The American Mind has the transcript:

STEPHEN SACKUR: Let me stop you just for a moment. You said that he’ll revisit it when he goes to the White House. So what the American public thinks is a commitment to get combat forces out within sixteen months, isn’t a commitment isn’t it?

POWER: You can’t make a commitment in whatever month we’re in now, in March of 2008 about what circumstances are gonna be like in Jan. 2009. We can’t even tell what Bush is up to in terms of troop pauses and so forth. He will of course not rely upon some plan that he’s crafted as a presidential candidate or as a US senator.

He will rely upon a plan, an operational plan that he pulls together, in consultation with people who are on the ground, to whom he doesn’t have daily access now as a result of not being the president.

So to think, I mean it would be the height of ideology, you know, to sort of say, well I said it therefore I’m going to impose it on whatever reality entreats me –

SACKUR: Ok, so the 16 months is negotiable?

POWER: It’s the best case scenario…

Power, of course, is now out due to calling Hillary a monster, but I think this is rather descriptive of the vacuity of Obama on foreign and defense policy. This is the man who has repeatedly said he’d “end” the war in Iraq in 2009…and here’s his senior foreign policy advisor saying, in essence, “well, we just don’t know”…and, of course, there’s nothing wrong with not knowing exactly what you’ll do come January 2009 but for crying out loud, if you don’t know then don’t go making fool statements implying that you do know!

I was wandering around a book store on Saturday and espied Obama’s book, The Audacity of Hope, and it occured to me just how inane that title is…like something put together by a publisher using a focus group to figure out a title which sounds best. And it does sound good, but it doesn’t actually mean anything – being hopeful is audacious? If you are audacious you’ll be hopeful? I figure an earlier version of the title was Yes We Can Have Audacious Hope – but it was rejected as too many words for a liberal to grasp all at once…

This man, Barack Obama: no executive experience; minimal legislative experience; never held a job which required results…a lot of words. That is all.
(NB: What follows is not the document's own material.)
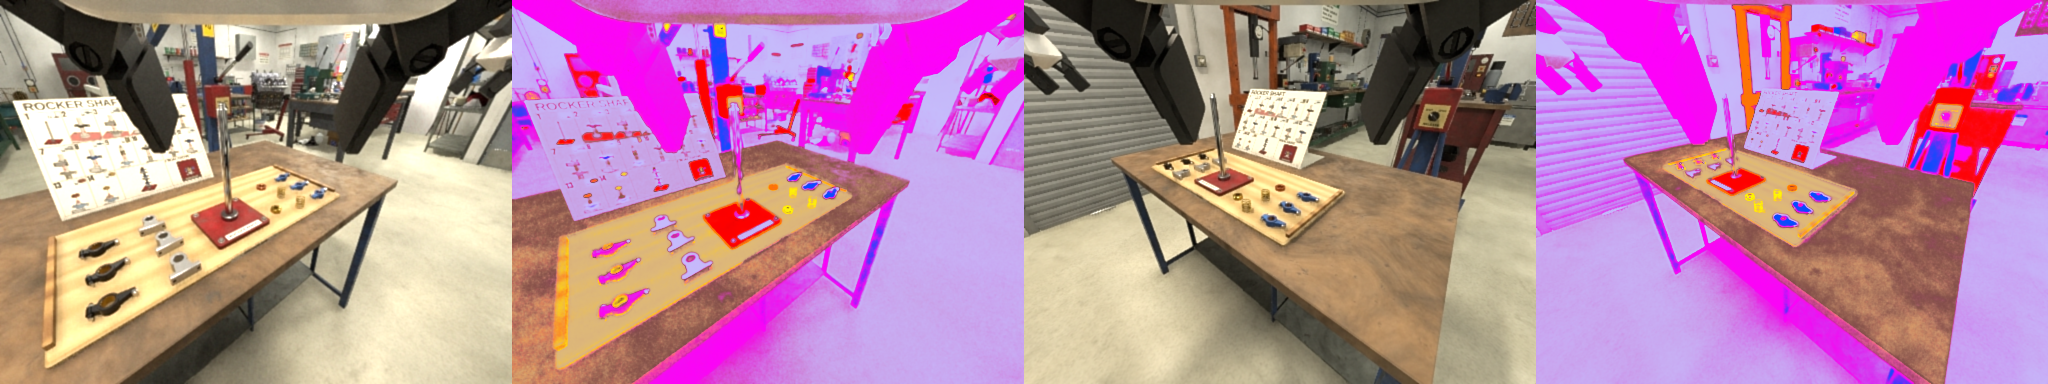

37 thoughts on “Obama's Lack of an Iraq Plan

  1. plainjane's avatar plainjane March 9, 2008 / 8:52 pm

    30. SEW | March 9th, 2008 at 8:17 pm

    I feel so sad for you. To me the first sentence in #28 brings me a sense of joy. The Iraqi people themselves are taking responsibility for governing their own nation. If you think the first sentence represents doom and gloom then I believe you are a true Hannity/Kristol type neocon. I have no use in debating you, because your heart is blinded with a feeling you are superior and know what is best for all.

    It is moments like this that separate the 29% from the others within the Republican Party. Average Republicans would read the first sentence and agree a sense of forced personal responsibility is taking hold, because the British are no longer there to separate them.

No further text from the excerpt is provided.